5. 16 June 2010‘New College, Hackney and the Liberal Dissenting Academies, 1751-96’Stephen Burley (Queen Mary, University of London)New College, Hackney was perhaps the most ambitious of the eighteenth-century liberal academies. Founded in 1786 amidst considerable hope and expectation, it flourished for a short period before closing amidst a storm of controversy a decade later. This paper attempts to recover the chequered history of New College from the rich archival and printed materials – the sermons, correspondence, memoirs, journals, minute books, reports, notebooks, and resolutions – held in Dr Williams’s Library, and in other collections around the country. In addition, by situating New College within the broader traditions of liberal nonconformist education in the eighteenth and nineteenth centuries, the paper explores the role played by New College and other liberal academies in pioneering teaching practices that continue to inform higher education today.
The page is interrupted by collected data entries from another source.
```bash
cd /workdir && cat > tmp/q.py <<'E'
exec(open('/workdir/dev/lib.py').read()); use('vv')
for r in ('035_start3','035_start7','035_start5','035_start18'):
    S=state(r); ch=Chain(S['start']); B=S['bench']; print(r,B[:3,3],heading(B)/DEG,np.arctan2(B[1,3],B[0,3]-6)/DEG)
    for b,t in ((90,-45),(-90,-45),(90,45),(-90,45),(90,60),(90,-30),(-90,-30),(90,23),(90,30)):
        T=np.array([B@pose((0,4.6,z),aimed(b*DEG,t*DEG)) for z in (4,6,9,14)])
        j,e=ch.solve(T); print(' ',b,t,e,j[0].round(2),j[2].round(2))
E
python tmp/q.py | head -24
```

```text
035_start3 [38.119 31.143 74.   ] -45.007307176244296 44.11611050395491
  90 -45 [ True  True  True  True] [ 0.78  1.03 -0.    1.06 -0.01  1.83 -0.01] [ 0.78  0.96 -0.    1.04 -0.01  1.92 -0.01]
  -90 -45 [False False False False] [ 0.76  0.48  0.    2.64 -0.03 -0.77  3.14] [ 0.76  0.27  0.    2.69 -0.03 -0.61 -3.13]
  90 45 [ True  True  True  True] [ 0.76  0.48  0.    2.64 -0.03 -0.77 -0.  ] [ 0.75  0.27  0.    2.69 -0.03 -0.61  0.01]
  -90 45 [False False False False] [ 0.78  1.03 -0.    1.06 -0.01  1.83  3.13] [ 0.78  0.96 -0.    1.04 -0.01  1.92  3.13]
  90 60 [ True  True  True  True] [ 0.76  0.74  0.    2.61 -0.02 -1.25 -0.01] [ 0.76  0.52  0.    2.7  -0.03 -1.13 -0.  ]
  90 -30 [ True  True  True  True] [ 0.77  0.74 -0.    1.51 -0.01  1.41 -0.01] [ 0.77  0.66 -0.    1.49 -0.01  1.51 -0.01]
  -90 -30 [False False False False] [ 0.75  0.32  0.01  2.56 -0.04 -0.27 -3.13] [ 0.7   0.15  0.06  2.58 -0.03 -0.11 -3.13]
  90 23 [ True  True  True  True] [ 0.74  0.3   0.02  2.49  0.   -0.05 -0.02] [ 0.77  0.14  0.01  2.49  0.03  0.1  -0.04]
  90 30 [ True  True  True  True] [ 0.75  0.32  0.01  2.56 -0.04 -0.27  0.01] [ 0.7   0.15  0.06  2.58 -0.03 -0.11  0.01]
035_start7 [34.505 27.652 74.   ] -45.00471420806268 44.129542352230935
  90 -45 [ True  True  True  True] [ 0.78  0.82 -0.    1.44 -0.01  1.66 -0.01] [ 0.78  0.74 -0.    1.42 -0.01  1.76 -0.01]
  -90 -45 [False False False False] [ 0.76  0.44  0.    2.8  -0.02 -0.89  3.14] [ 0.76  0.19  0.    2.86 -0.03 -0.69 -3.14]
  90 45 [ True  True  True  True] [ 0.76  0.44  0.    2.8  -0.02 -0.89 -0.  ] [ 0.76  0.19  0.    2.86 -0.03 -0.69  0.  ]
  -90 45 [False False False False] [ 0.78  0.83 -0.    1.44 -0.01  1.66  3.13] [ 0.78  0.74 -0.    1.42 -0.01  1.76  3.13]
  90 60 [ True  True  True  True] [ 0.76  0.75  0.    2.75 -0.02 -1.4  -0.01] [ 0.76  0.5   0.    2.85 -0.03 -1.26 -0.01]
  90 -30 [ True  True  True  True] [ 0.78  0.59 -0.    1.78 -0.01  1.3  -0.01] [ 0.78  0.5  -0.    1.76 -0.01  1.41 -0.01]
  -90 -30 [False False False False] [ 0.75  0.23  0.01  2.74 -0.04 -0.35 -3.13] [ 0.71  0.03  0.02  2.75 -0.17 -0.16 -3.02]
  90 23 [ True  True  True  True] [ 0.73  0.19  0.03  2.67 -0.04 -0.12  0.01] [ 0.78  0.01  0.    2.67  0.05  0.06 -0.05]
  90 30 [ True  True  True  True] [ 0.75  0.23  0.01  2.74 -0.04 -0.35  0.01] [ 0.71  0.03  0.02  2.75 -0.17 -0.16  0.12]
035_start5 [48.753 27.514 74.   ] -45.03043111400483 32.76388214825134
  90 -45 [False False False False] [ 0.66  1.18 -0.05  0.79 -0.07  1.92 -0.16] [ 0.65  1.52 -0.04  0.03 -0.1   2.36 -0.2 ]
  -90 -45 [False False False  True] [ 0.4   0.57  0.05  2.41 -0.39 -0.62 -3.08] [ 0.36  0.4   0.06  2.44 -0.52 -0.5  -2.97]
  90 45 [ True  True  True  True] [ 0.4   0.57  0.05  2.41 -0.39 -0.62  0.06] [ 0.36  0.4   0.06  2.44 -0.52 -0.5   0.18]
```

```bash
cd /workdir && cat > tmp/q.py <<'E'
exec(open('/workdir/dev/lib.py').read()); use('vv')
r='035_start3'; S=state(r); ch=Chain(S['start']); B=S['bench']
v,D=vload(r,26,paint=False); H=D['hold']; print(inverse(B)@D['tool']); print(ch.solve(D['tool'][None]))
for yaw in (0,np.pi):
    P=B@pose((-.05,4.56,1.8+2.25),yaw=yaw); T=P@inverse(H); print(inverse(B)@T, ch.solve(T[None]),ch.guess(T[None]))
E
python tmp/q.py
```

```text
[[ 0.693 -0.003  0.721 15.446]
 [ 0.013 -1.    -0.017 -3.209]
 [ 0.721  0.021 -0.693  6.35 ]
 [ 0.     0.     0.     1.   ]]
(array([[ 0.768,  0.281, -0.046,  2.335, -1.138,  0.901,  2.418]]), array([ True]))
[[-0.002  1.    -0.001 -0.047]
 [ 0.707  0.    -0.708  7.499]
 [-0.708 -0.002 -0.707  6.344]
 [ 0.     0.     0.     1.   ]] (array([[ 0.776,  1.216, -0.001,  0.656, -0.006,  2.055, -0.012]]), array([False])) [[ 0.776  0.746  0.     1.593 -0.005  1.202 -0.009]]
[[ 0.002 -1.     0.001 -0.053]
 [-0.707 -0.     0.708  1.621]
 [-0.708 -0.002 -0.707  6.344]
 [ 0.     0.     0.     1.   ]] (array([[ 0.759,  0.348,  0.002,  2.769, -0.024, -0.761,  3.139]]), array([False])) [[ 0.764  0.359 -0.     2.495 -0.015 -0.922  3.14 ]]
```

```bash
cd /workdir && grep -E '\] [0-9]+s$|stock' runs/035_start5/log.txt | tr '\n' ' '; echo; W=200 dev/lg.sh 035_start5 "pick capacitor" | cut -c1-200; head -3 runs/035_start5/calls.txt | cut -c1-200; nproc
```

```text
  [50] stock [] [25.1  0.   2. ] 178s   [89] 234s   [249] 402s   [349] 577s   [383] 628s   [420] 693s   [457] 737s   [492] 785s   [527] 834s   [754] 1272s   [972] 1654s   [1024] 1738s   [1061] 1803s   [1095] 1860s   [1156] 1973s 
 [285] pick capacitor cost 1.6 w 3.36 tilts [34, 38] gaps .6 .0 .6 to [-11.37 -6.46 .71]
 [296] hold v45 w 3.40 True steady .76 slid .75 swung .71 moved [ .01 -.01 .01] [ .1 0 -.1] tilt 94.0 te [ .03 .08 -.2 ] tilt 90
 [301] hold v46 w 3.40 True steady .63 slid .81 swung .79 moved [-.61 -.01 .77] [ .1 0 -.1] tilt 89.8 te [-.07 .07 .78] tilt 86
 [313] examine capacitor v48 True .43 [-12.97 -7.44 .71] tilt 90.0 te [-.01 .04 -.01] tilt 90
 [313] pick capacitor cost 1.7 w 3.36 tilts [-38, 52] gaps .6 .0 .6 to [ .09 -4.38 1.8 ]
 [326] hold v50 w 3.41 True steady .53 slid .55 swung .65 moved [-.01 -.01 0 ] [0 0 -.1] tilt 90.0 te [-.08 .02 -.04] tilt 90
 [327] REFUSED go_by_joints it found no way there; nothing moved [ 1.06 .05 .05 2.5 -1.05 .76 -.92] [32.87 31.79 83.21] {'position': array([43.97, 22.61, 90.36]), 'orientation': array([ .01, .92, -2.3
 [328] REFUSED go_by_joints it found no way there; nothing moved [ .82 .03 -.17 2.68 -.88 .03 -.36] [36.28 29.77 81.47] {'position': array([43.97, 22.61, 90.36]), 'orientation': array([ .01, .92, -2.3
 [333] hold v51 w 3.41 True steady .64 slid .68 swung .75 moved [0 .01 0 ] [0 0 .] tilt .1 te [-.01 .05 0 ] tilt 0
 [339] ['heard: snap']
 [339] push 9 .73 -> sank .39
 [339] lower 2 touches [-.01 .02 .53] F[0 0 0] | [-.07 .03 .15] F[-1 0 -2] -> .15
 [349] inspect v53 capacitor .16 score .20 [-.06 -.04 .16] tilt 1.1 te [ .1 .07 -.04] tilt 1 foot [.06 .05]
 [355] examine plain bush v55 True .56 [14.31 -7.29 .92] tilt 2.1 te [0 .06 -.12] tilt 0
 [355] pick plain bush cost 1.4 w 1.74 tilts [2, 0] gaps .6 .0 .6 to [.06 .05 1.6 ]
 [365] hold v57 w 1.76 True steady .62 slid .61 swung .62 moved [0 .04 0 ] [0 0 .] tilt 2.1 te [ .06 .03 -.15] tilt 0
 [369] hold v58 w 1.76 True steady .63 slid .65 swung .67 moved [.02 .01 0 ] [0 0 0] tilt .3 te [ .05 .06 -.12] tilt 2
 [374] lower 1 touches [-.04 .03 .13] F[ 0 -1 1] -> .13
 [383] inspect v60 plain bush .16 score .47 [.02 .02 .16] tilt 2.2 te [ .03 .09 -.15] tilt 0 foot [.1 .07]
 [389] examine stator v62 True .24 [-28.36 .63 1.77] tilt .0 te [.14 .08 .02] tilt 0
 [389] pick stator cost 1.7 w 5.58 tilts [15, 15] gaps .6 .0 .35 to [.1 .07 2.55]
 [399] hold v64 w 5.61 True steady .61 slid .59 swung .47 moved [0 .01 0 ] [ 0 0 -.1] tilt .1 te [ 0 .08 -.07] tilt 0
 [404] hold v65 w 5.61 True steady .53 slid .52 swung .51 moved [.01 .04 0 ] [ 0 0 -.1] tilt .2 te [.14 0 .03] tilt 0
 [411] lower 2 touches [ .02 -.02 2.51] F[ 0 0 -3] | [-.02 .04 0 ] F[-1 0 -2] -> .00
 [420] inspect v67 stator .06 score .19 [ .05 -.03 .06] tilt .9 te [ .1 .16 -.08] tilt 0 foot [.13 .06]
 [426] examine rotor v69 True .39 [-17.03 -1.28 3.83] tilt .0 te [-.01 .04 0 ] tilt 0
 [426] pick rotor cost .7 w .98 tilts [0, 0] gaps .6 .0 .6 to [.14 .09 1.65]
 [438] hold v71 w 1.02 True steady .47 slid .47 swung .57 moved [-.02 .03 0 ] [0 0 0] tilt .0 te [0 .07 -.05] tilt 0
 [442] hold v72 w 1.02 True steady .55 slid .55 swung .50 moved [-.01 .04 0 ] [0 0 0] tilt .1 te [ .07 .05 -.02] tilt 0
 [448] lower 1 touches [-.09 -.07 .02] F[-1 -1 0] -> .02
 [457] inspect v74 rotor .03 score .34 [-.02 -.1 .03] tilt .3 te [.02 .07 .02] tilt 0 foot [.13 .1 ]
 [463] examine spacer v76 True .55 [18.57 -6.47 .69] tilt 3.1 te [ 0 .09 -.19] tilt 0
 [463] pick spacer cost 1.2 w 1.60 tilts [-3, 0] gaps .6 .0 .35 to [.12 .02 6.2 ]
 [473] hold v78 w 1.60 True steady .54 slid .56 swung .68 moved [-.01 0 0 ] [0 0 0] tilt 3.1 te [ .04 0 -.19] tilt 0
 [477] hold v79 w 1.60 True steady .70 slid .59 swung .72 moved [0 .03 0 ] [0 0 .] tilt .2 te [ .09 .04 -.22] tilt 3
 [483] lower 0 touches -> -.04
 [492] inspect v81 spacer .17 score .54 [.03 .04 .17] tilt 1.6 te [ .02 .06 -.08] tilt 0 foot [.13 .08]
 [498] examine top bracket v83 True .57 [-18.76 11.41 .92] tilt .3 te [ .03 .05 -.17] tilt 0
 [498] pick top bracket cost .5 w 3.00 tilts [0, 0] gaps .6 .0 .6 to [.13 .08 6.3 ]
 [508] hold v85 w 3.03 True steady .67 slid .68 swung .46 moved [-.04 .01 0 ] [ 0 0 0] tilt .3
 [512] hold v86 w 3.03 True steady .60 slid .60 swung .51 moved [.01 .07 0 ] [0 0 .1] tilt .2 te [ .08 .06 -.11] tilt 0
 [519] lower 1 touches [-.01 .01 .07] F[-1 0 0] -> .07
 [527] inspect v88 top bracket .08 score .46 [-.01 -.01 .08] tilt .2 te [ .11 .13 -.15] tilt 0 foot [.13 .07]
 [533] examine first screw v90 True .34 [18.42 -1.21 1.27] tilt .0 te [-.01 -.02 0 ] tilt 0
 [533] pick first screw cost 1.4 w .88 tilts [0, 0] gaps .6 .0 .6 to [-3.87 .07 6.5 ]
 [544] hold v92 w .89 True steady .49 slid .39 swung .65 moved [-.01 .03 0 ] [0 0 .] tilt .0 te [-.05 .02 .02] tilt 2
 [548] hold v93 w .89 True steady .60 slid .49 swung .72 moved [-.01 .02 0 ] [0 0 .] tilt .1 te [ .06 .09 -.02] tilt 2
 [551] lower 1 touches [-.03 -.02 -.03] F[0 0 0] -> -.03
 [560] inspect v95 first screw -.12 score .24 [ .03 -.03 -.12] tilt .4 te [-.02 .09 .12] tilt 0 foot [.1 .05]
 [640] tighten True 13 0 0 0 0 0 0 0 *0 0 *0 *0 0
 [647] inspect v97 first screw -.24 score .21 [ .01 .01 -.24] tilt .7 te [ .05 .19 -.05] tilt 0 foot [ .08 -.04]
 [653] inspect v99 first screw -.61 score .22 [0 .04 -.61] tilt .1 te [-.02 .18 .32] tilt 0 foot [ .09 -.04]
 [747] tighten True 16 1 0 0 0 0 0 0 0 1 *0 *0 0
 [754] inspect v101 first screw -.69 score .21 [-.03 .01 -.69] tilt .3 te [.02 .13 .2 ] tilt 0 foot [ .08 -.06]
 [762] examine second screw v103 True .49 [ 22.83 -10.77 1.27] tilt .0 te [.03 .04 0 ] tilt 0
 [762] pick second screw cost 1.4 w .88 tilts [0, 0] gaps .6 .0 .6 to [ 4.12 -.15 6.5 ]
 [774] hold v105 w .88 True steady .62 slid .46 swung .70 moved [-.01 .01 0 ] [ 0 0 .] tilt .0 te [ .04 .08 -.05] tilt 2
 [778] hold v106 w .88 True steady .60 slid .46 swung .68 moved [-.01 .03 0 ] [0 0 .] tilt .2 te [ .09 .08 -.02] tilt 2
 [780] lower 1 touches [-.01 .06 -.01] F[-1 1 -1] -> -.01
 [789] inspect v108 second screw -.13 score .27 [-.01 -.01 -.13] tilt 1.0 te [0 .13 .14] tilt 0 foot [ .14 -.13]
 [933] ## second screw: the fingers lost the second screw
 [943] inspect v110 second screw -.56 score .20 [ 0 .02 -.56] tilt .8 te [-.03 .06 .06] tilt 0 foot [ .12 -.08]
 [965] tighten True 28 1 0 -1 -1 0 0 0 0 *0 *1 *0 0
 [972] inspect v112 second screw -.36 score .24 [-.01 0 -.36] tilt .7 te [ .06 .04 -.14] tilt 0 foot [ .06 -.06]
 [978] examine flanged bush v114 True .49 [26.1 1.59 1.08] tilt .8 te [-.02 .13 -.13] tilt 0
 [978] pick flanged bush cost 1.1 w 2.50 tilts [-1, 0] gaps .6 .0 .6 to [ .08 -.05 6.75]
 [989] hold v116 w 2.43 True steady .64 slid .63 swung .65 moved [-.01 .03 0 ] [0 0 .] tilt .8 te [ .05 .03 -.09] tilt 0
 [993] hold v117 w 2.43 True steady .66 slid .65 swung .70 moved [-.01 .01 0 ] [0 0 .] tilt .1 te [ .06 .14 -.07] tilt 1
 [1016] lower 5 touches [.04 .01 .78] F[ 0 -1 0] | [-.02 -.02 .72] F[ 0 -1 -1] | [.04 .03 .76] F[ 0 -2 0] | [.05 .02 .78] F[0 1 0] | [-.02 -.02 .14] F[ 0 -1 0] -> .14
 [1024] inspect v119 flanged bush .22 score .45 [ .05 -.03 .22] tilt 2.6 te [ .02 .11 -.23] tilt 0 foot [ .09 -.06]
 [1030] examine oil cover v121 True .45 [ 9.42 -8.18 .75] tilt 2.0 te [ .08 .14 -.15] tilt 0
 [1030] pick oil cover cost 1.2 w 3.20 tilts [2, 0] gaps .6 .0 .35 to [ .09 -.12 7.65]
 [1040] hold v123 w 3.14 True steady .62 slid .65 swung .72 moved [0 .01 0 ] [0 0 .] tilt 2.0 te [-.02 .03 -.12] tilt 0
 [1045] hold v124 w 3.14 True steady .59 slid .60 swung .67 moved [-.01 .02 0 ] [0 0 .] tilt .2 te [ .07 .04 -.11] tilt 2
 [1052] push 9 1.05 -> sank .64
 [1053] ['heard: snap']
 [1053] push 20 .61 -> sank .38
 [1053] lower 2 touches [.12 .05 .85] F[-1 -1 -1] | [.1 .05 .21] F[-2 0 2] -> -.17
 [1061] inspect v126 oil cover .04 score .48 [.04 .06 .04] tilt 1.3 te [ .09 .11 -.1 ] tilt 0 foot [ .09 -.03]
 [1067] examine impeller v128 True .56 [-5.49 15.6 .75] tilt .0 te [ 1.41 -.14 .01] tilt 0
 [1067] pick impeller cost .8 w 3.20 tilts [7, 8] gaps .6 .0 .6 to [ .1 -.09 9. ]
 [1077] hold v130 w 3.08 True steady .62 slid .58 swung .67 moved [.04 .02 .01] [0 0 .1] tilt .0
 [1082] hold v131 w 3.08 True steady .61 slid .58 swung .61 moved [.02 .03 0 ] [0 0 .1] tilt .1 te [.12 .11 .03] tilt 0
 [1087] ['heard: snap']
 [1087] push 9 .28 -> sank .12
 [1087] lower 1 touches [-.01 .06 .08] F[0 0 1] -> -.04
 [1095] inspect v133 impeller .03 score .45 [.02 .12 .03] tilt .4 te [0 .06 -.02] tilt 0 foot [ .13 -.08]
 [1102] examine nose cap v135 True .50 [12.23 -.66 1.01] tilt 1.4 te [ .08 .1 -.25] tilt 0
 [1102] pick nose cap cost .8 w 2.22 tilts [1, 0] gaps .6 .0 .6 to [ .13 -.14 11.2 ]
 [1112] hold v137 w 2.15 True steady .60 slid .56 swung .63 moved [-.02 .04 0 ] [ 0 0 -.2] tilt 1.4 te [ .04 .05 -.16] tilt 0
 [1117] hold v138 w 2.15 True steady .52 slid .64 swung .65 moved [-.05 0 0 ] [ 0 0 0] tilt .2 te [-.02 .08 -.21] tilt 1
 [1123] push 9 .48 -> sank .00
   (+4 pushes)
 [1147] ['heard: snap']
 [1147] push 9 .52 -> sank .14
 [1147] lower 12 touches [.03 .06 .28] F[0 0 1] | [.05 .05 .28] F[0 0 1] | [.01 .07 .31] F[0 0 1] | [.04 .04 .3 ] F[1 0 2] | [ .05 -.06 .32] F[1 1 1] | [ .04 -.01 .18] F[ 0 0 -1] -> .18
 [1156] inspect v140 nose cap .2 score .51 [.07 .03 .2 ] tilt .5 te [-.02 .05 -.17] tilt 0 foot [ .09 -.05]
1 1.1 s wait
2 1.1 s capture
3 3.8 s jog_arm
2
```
6. 14 July 2010‘Competition and co-operation in the funding of the northern dissenting academies, 1786-1860’Dr Simon Dixon (Queen Mary, University of London)This paper explores an enduring problem faced by dissenting academies throughout the seventeenth, eighteenth and nineteenth centuries: that of funding. It focuses on the development of a succession of academies by orthodox dissenters in the north of England between 1786 and 1860. In the first half of the nineteenth century there was a transition to larger collegiate institutions with two or more tutors, a higher number of students, and larger and more impressive buildings. The growth of the academies during the nineteenth century placed an increased pressure on the ministers and laymen who ran them to raise sufficient funds to meet the costs incurred from boarding students, paying tutors and constructing and maintaining buildings. The extent of the challenge they faced is reflected in the frequency with which the different institutions entered into debt during the period. The paper examines where the money came from for establishing and running academies, the fundraising strategies employed by academy committees, the cost of educating students, the payment of tutors, expenditure on buildings, and the causes of and responses to debt. It considers the regular appeals for funds issued by academy committees in relation to other calls on the benevolence of nineteenth-century nonconformists, such as missionary societies and other philanthropic endeavours. As a result, the paper sheds new light on an important and under-researched aspect of the history of the dissenting academies.